Оба выпрямились и не торопясь, слегка вальяжной походкой направились туда, где среди высоких, сочных трав паслась отара овец. Пастухи, а их было трое, готовились к вечерней трапезе. В походном очаге, сложенном из камней, бойко горел костер, потрескивая сухими полешками и кизяком. На камнях стоял небольшой казан, накрытый капкачем. Судя по запаху, шедшему от него, товарчии готовили шурпу из баранины.

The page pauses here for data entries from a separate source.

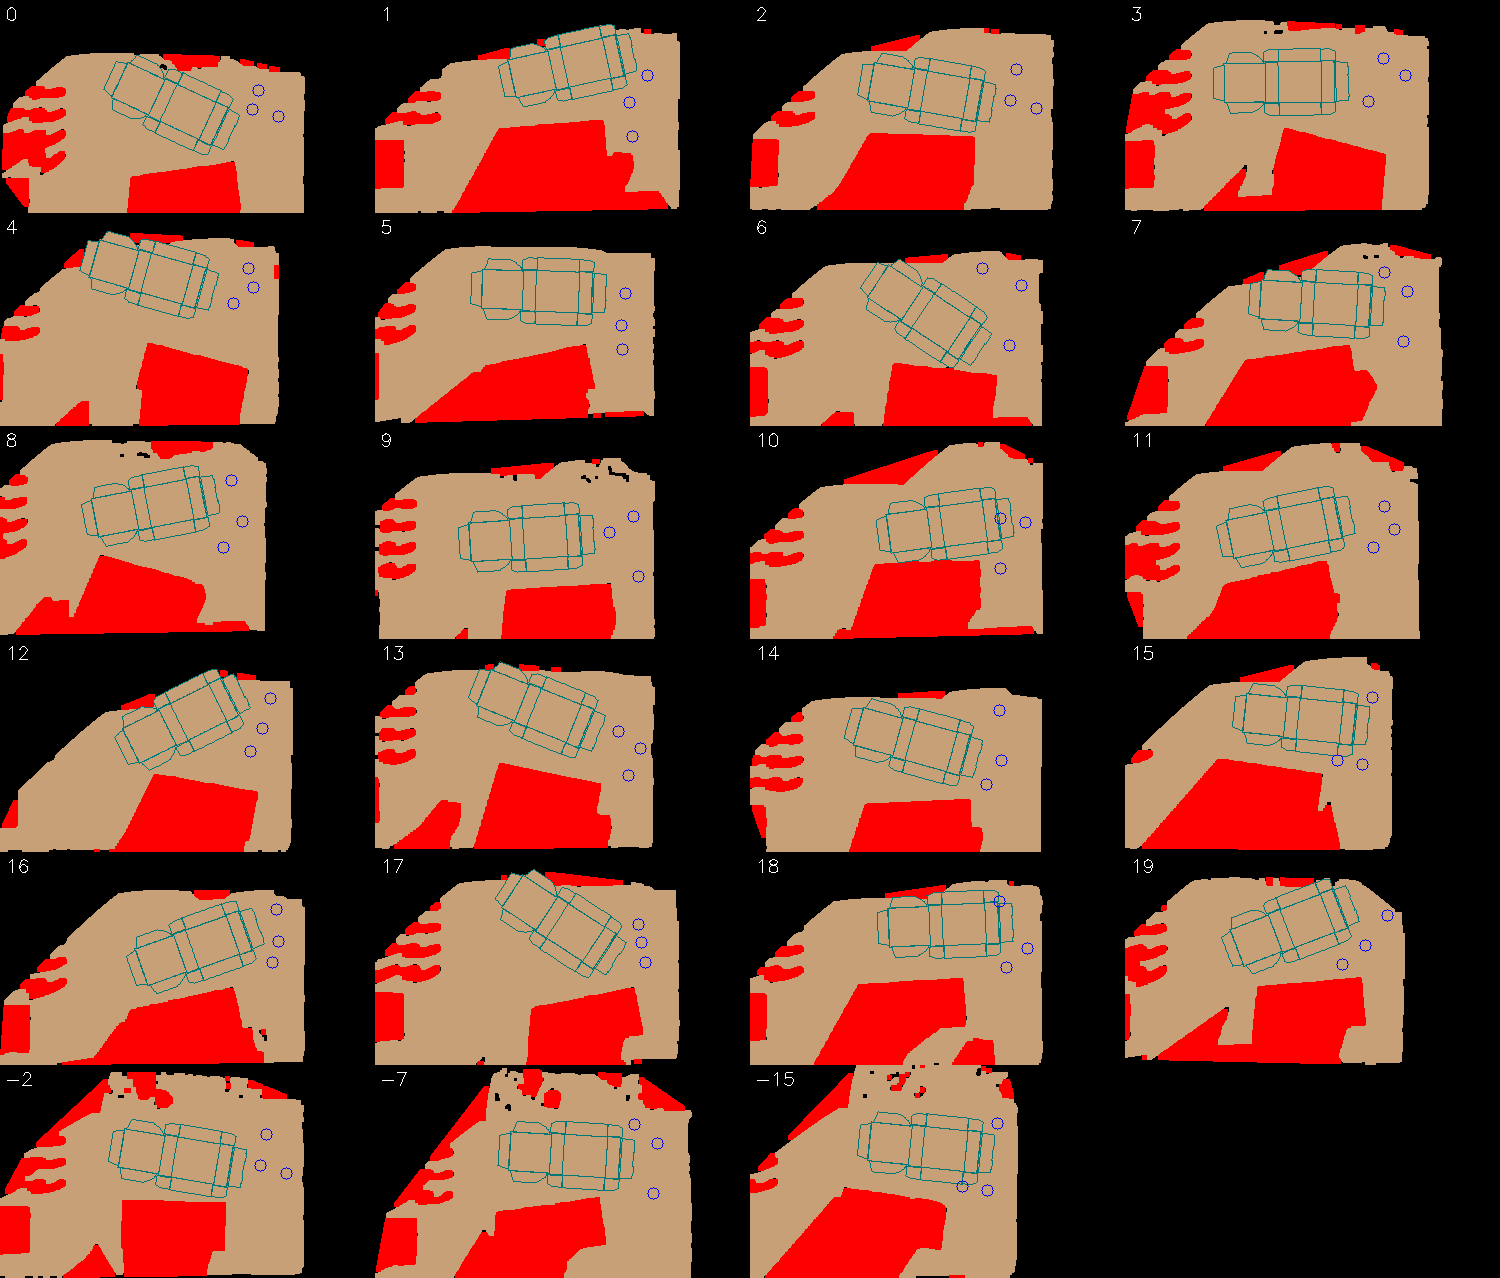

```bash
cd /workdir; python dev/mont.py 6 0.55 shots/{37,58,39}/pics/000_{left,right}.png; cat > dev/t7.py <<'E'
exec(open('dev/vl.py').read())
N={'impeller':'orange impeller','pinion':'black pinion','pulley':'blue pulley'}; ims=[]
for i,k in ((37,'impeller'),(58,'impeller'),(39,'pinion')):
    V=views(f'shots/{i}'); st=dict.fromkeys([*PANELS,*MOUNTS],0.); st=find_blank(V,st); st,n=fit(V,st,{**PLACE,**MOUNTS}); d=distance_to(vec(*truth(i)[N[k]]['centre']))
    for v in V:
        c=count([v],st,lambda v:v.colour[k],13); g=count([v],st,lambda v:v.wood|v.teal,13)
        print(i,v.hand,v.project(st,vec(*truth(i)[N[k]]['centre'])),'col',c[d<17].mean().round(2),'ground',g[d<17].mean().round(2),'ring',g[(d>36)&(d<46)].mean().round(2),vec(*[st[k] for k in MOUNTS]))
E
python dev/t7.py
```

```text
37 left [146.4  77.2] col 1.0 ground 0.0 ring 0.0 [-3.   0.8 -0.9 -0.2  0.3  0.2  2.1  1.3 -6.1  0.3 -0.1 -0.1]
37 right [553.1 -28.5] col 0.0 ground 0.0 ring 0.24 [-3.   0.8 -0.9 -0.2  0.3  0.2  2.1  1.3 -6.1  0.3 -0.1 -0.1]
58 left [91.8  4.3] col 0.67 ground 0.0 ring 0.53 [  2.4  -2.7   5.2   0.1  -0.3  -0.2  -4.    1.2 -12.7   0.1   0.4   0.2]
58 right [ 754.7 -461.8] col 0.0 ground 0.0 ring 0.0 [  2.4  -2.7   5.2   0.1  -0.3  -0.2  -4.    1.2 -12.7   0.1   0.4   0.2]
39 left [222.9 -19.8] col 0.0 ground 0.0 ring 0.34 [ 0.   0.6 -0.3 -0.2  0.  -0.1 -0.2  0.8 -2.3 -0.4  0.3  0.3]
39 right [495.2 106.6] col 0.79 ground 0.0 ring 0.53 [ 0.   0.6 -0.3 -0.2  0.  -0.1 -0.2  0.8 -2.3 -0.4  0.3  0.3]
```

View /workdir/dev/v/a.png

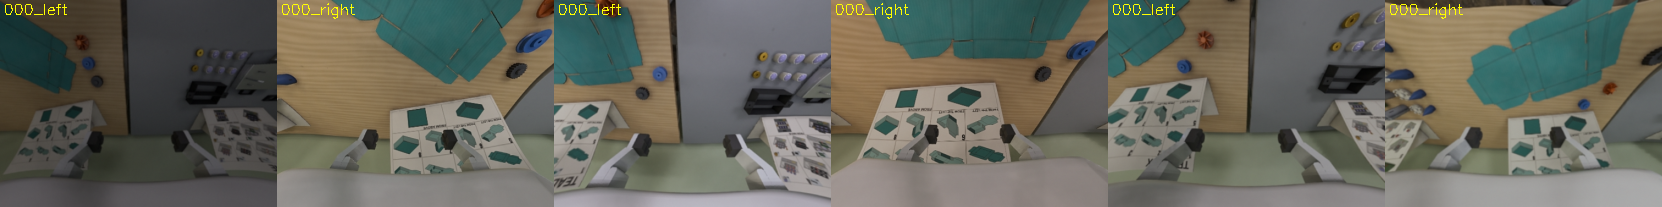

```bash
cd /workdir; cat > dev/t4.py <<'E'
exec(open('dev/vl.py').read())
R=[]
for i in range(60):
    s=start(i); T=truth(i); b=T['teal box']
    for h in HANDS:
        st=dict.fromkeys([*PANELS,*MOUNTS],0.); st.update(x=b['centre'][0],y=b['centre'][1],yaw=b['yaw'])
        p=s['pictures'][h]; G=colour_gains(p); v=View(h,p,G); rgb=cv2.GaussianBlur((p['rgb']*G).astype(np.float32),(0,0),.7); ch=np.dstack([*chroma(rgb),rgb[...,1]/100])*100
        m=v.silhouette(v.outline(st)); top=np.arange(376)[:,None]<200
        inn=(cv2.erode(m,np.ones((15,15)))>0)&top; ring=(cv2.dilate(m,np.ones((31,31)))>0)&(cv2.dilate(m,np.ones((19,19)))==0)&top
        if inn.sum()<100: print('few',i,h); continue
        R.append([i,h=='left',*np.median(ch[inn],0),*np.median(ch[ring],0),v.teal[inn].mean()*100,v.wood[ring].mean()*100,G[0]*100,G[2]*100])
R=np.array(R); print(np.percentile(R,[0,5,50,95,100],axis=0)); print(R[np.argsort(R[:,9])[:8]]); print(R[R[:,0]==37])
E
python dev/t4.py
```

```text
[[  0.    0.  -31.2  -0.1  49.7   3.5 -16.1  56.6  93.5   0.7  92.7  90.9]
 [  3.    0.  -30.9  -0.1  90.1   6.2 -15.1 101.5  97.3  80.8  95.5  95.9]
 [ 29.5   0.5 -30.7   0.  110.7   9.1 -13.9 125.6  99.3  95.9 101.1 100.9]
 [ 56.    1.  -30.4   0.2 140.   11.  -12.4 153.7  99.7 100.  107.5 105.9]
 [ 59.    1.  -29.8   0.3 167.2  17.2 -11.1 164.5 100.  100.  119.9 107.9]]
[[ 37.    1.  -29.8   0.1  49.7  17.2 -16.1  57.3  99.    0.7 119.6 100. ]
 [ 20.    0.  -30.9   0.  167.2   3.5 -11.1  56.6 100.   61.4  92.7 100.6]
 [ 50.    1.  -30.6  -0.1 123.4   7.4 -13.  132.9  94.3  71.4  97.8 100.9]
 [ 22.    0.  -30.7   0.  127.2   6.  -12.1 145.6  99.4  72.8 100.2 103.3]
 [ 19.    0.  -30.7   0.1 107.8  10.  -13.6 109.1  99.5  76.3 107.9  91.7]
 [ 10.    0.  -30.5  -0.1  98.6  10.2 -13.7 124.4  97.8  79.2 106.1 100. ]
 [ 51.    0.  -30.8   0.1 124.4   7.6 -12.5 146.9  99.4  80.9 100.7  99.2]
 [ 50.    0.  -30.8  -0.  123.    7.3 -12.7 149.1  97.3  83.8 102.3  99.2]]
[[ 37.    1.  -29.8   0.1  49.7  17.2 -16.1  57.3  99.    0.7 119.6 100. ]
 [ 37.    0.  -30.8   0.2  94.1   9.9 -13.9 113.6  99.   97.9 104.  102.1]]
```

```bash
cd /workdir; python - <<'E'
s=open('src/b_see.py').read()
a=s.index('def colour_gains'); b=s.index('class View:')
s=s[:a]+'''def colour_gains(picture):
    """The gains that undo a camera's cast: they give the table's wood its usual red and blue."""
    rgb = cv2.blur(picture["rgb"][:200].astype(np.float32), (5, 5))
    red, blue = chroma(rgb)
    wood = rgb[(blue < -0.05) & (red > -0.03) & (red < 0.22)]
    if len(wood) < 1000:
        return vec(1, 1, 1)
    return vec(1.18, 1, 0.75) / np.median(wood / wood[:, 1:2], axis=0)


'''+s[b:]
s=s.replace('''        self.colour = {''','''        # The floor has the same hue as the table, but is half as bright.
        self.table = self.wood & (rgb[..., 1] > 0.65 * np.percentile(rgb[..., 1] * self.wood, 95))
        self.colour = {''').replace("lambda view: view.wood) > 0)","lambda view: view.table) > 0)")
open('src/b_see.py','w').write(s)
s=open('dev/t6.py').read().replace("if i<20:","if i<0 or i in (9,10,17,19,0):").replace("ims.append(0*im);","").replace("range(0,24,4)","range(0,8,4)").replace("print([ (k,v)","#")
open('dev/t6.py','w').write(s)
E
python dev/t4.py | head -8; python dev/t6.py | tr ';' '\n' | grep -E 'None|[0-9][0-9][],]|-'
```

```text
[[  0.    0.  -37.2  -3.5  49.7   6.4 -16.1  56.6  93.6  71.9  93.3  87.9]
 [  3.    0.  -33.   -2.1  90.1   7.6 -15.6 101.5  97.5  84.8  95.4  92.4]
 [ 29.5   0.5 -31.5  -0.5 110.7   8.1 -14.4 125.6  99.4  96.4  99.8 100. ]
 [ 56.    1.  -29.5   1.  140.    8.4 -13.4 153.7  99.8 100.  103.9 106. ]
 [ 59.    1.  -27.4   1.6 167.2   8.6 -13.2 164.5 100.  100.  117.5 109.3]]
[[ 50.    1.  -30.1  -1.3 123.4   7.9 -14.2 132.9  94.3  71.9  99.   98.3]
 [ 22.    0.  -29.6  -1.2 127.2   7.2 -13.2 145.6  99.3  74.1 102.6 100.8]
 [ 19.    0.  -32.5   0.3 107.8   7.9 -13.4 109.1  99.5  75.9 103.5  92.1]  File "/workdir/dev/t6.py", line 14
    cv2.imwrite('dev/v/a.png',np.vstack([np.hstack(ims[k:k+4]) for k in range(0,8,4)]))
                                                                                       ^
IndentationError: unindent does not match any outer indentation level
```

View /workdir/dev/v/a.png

Навстречу Осипу и Ивану с недовольным рыканием выбежали три громадные кавказские овчарки. Казаки не испугались, чем вызвали уважение у четвероногих помощников пастухов. Каждая из этих собак запросто могла задавить большого волка, но, почуяв, что незнакомцы их не боятся, овчарки успокоились и вновь вернулись к своим хозяевам.
Ассаламу алийкум, хьомсара![68] приложив правую руку к сердцу, начал разговор Осип, подойдя к пастухам. Иван слегка наклонил голову, также положив правую руку на сердце.
Алийкуму ассалам! ответили пастухи хором.
Муха ю хьан могушалла?[69] продолжил Осип.
Дална бу хастам! Дика ду[70] ответил старший из пастухов.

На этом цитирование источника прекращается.